Il SADS-CoV, il coronavirus della sindrome da diarrea acuta dei suini, potrebbe avere il potenziale per diffondersi anche tra gli esseri umani. Ecco che cosa sappiamo

Proviene dai pipistrelli, ha contagiato milioni di maiali ed è quasi sempre letale, soprattutto per i cuccioli. Non stiamo parlando del Sars-CoV-2, ma di un altro virus che, come il predecessore, potrebbe presto essere in grado di replicarsi nelle cellule umane.

L'ombra del SADS-CoV

Il coronavirus della sindrome da diarrea acuta dei suini, meglio noto come SADS-CoV, fa parte della stessa famiglia del nuovo coronavirus con il quale stiamo facendo i conti da una decina di mesi. Questo agente patogeno ha allarmato l'industria suina, anche se al momento non sono stati confermati salti di specie. Tuttavia, avverte uno studio pubblicato sulla rivista Proceedings of the National Academy of Sciences e condotto dagli esperti dell’Università della Carolina del Nord a Chapel Hill, SADS-CoV potrebbe avere il potenziale per diffondersi anche tra gli esseri umani.

Proprio come Sars-CoV-2, anche SADS-CoV sembrerebbe aver compiuto il salto inter specie dai pipistrelli. Da qui, da quando è stato scoperto per la prima volta nel 2016, il virus ha infettato mandrie di suini in tutta la Cina, provocando enormi danni economici alla nazione cinese e, più in generale, a tutti i Paesi che si affidano all'industria della carne di maiale.

L'ipotesi del salto di specie

Tornando allo studio citato, cercando di capire se anche l'uomo può essere colpito dal nuovo virus, il team americano ha testato diversi tipi di cellule infettandole con una forma sintetica di SADS-CoV per capire quanto alto potesse essere il rischio di contaminazione tra specie.

Ebbene, SADS-CoV ha mostrato la capacità di sapersi replicare in modo efficiente all'interno di cellule umane di fegato, intestino e vie aeree. "SADS-CoV è un alfacoronavirus che provoca problemi gastrointestinali nei suini, ed è particolarmente letale per i cuccioli – ha sottolineato Ralph Baric, epidemiologo presso l’Università della Carolina del Nord – e può rappresentare un pericolo per la specie umana, anche se non esistono casi documentati di infezione".

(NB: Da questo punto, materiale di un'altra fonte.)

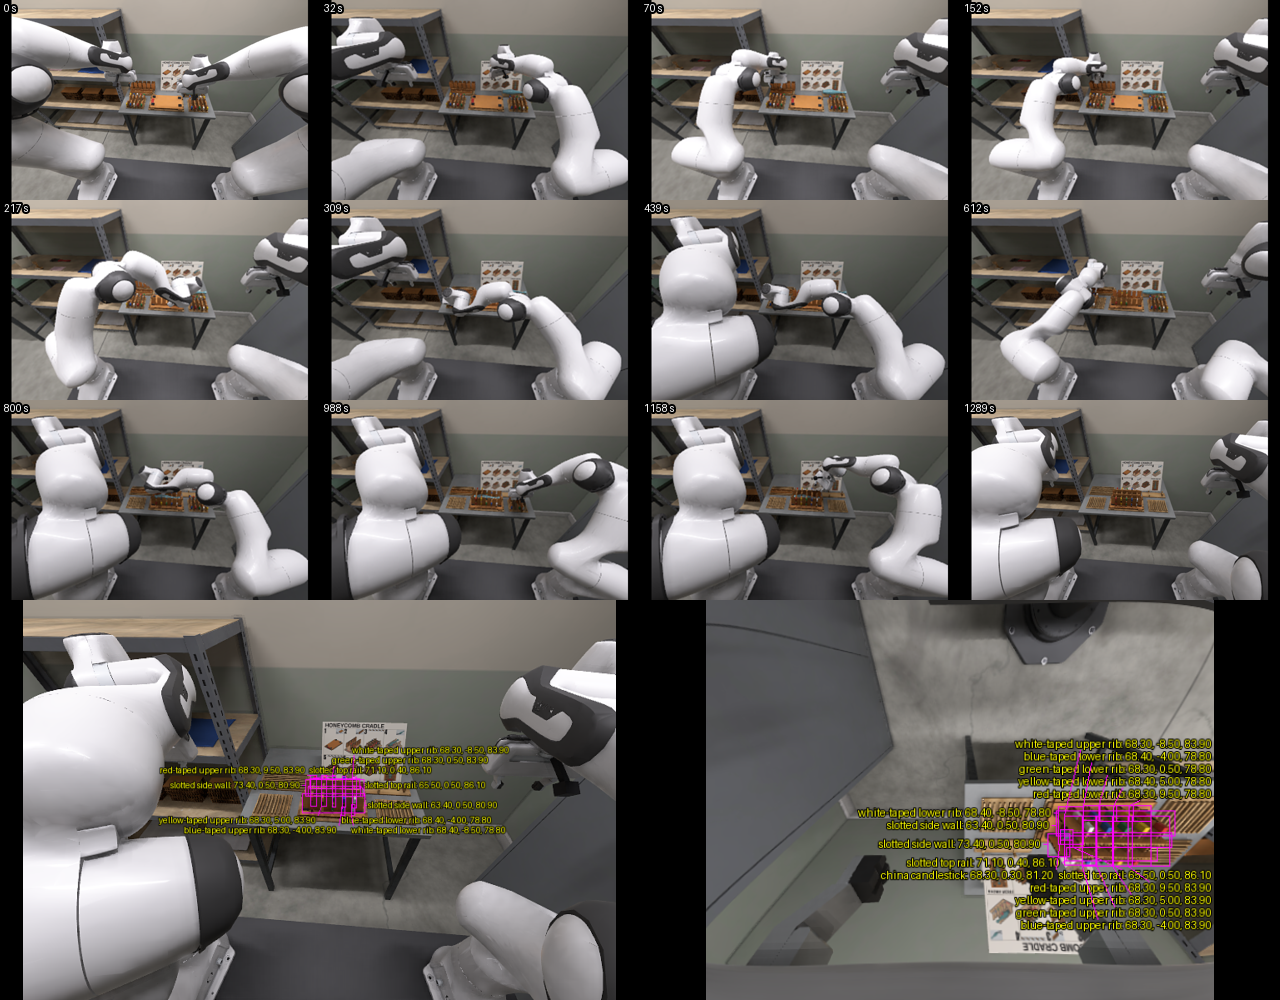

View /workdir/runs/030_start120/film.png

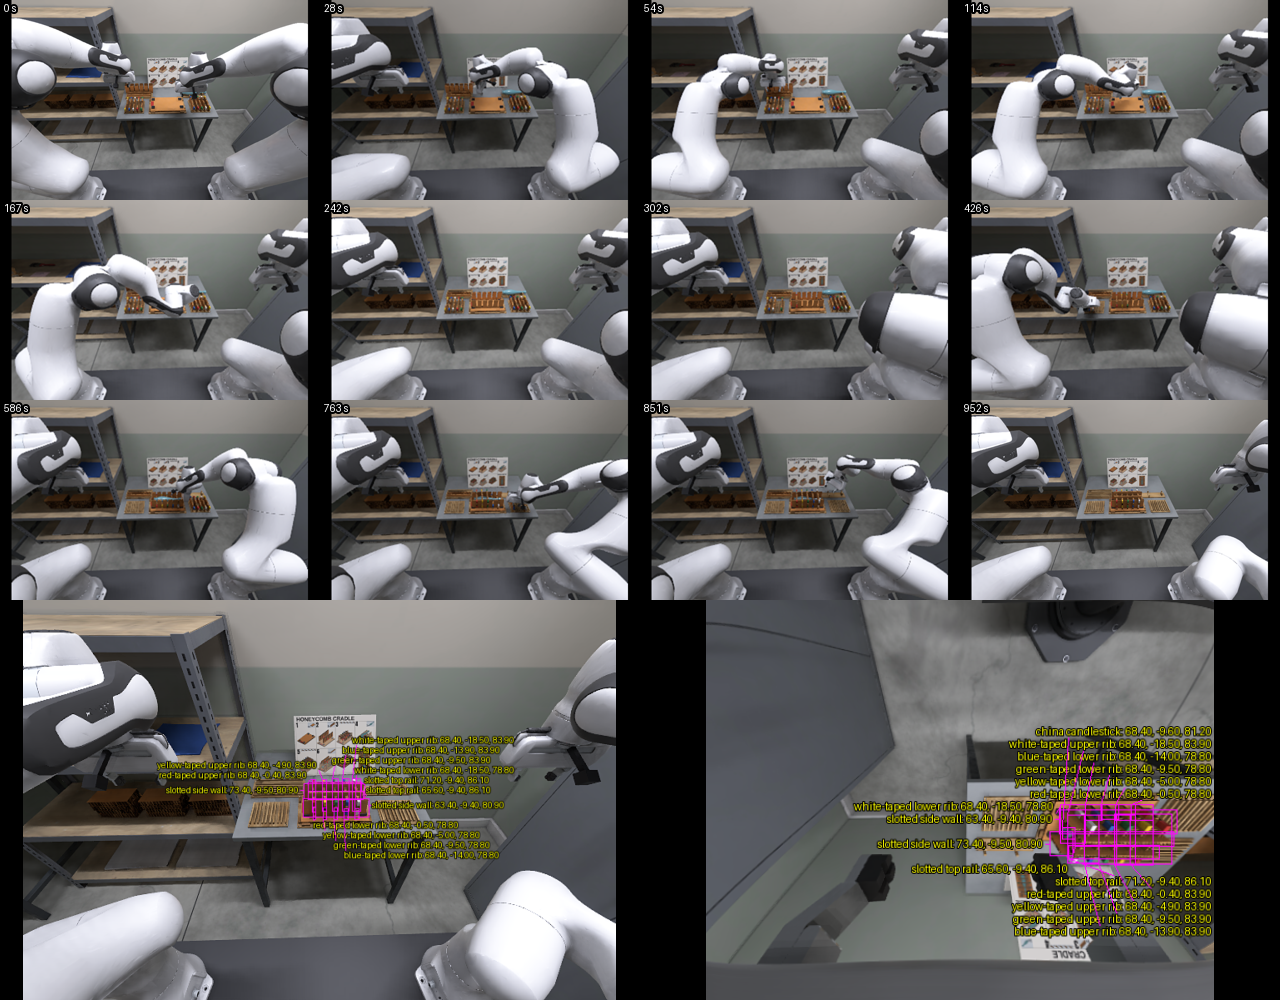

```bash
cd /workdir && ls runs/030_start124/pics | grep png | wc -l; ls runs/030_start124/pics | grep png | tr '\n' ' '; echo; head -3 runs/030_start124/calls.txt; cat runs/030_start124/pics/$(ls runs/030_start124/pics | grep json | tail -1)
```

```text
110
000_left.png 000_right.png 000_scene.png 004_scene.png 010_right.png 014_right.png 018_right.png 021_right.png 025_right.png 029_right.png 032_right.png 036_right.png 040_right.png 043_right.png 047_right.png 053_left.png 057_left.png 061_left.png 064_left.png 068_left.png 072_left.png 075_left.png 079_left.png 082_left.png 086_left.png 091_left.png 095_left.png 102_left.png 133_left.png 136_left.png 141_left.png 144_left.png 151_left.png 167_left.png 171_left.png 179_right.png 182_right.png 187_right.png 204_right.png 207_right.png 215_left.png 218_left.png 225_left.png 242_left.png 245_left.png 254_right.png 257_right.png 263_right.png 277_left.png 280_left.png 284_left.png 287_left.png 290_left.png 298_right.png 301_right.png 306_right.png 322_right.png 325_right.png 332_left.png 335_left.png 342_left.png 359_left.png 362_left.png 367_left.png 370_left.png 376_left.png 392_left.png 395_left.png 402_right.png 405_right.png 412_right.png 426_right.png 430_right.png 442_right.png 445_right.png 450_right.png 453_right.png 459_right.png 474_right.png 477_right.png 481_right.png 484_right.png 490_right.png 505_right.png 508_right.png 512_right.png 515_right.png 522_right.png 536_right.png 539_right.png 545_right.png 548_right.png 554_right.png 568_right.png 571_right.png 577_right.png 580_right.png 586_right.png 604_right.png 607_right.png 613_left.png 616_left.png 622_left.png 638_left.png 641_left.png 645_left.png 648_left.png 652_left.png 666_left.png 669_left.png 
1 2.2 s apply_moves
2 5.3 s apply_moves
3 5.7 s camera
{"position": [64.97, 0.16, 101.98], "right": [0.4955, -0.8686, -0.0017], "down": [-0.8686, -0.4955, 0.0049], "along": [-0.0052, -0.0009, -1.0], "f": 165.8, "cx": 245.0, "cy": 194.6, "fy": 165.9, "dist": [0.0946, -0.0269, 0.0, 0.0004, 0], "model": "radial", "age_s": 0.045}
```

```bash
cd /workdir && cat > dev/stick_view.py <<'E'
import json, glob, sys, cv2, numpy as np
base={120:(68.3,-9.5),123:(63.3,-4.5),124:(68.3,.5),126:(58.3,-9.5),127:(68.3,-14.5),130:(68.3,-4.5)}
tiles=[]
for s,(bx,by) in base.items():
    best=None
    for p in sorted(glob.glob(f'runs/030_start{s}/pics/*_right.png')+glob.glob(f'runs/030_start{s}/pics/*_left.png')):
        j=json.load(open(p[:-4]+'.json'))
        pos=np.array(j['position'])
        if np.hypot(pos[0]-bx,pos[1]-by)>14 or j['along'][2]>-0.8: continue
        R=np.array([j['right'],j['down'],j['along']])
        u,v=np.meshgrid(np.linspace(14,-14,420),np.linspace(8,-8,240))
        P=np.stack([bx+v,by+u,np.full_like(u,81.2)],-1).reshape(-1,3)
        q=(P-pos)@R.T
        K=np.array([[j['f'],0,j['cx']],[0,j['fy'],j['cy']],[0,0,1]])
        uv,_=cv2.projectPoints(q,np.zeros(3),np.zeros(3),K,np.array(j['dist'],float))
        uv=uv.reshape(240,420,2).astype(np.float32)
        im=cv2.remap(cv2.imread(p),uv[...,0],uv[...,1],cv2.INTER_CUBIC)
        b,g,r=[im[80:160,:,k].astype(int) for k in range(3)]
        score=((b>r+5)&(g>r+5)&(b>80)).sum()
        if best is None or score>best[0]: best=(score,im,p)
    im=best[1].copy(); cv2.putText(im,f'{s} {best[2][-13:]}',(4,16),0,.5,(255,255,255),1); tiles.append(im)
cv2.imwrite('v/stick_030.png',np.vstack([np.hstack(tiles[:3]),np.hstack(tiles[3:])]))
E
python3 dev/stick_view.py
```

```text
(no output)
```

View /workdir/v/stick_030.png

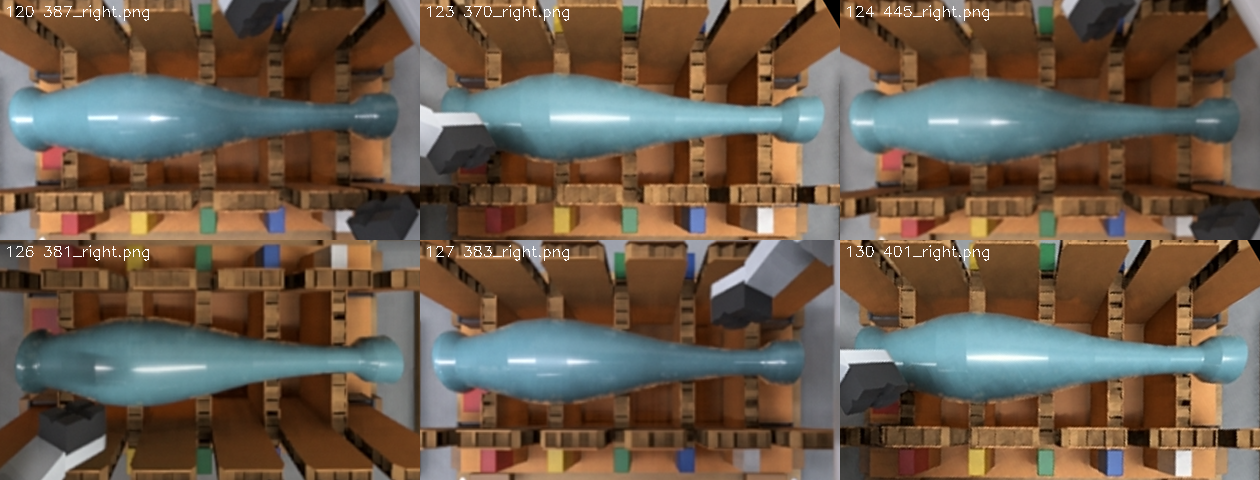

Secondo gli esperti la pandemia di Covid-19 deve essere considerata a tutti gli effetti un monito delle pericolosità legate ai coronavirus e di cosa potrebbe accadere in futuro. Anche perché lo studio dimostra come gli esseri umani potrebbero essere suscettibili a questa nuova minaccia. Scendendo nel dettaglio, c'è un'ampia gamma di cellule di mammifero "potenzialmente idonea all'infezione da parte di SADS-CoV", ha proseguito la ricerca.

Cure e contagio

Non solo: i test fin qui effettuati hanno mostrato che gli esseri umani non hanno sviluppato l'immunità per questo agente patogeno. Ecco perché, almeno in linea teorica, il rischio del salto di specie esiste. Gli scienziati hanno affermato che è però impossibile prevedere se SADS-CoV,o un ceppo correlato emergente dai pipistrelli, potrà effettivamente infettare popolazioni umane.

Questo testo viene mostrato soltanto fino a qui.